可今天回来,人和猫都不见了。
他直接问阿姨,阿姨说,小白走丢了,松霜出去找它了。
……又是那只猫。他能容许那只猫的存在,已经是付出了极大的忍耐力了。如果不是松霜看在那只猫的面子上,能给他一点好脸色,他早就把猫给丢出去了。可为了证明斯柏凌其实底色是个善良温柔的、会关爱流浪猫的人,他并没有这么做。
走丢了正符合他心意。
斯柏凌黑着脸走出别墅找人。
十几分钟后,他在离219号两条街远的路口,找到了蹲在地上的松霜。他穿着很单薄的居家服,和拖鞋,天色阴沉,快要下雨了。斯柏凌的心跳声渐渐平息,他缓步走过去,居高临下,又开始装好人,关切询问,“怎么了,还没找到小白吗。”
这种时候就算是伪装,他也无法避免夹带了点私人情绪,所以听起来很像是幸灾乐祸。
松霜头顶降下一片阴影,不怎么理他,头也没抬,闷声说,“没有。”
斯柏凌劝他,“别找了,它要是真想回别墅,会自己回去的。”
松霜轻轻“嗯”了声。
斯柏凌以为自己劝动他了,“走吧。”转身走了一两步,发现松霜还蹲在原地一动不动。
“怎么了。”他问。
松霜脸埋在手臂里,微微抬眸看他,低声说,“……我走不动路了。”
尽管松霜没好意思说出导致腰酸腿软的真正原因,但斯柏凌还是听出他的话外之音,这确实是他的锅。
斯柏凌走到他身边,半蹲,把自己后背交给他,“我背你。”
松霜看着他宽阔的后背,犹豫了下,然后起身趴到他的背上,斯柏凌托住他的大腿,很轻松地把人背起来。
松霜的下巴抵在他的肩上,双手环着他,突然发问:“是不是你把小白赶走的,你早就看它不顺眼了。”他今早起床后就没有再看见小白了。

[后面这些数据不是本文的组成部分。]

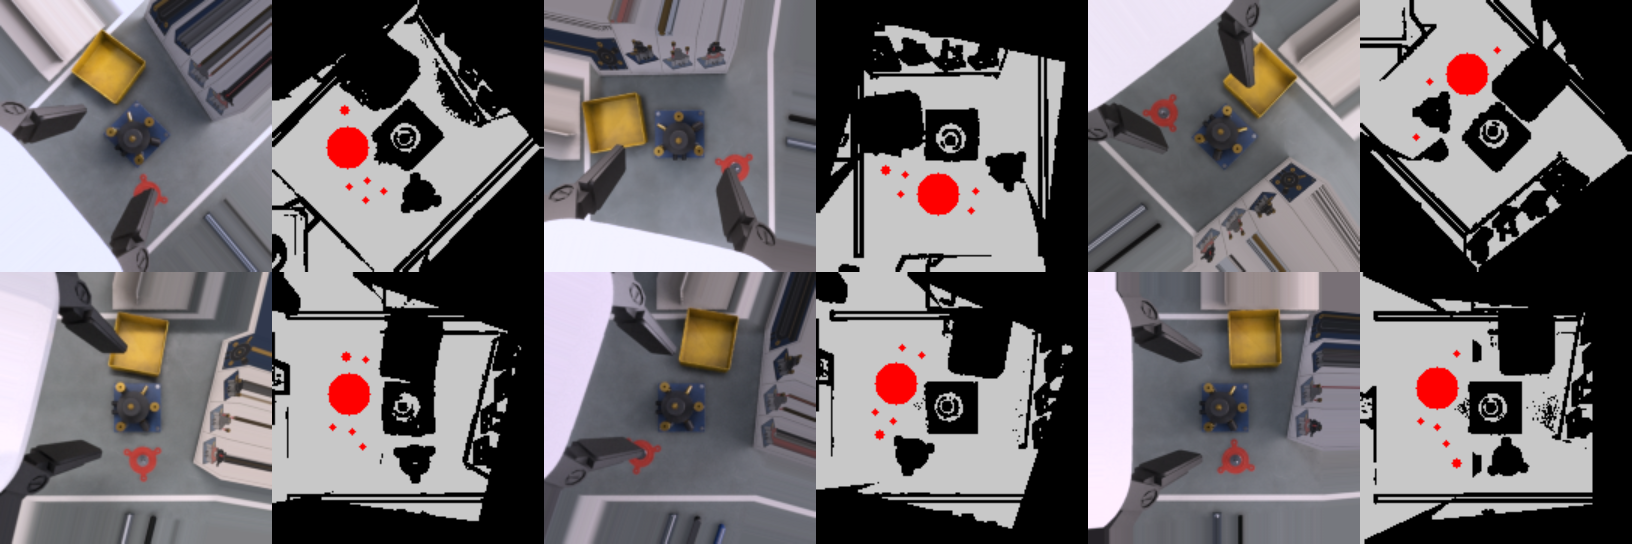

斯柏凌干了这么多坏事,却从来没有像现在这样被冤枉过,他说,“不是我。你别把我想那么坏。”
松霜义正辞严:“你就有那么坏!”
斯柏凌有苦难言:“……”
松霜开始指责:“你总是说话不算数,你说好留下它的,现在又把它赶走……它独自在外面,伤还没养好,要是遇到坏人怎么办……”
斯柏凌及时叫停:“我帮你找,行吗。”
松霜消停了,“……好。”
斯柏凌又开始冷冷地阴阳怪气,“流浪猫是这样的,养不熟。”
“找回来它再跑,就把它关起来。”
“……”松霜有种被指桑骂槐的错觉。
“……那,”松霜趴在他背上,歪着脑袋,想了想说,“mark被解雇是你指使的吧。这可没冤枉你。”除了斯柏凌以外,也没人会这么做了。
斯柏凌把他托高了些,说,“又要怪我了?”
松霜无声地笑了下,“……没有,”他搂着斯柏凌的肩颈轻声说,“我知道你是想帮我出气。”
默默良久,他又说,“……谢谢。”
松霜似乎很喜欢被斯柏凌背着的感觉,小腿晃着晃着到了别墅,从他背上下来之前,松霜在他耳边说,“你知道,上一个这么背我的人是谁吗。”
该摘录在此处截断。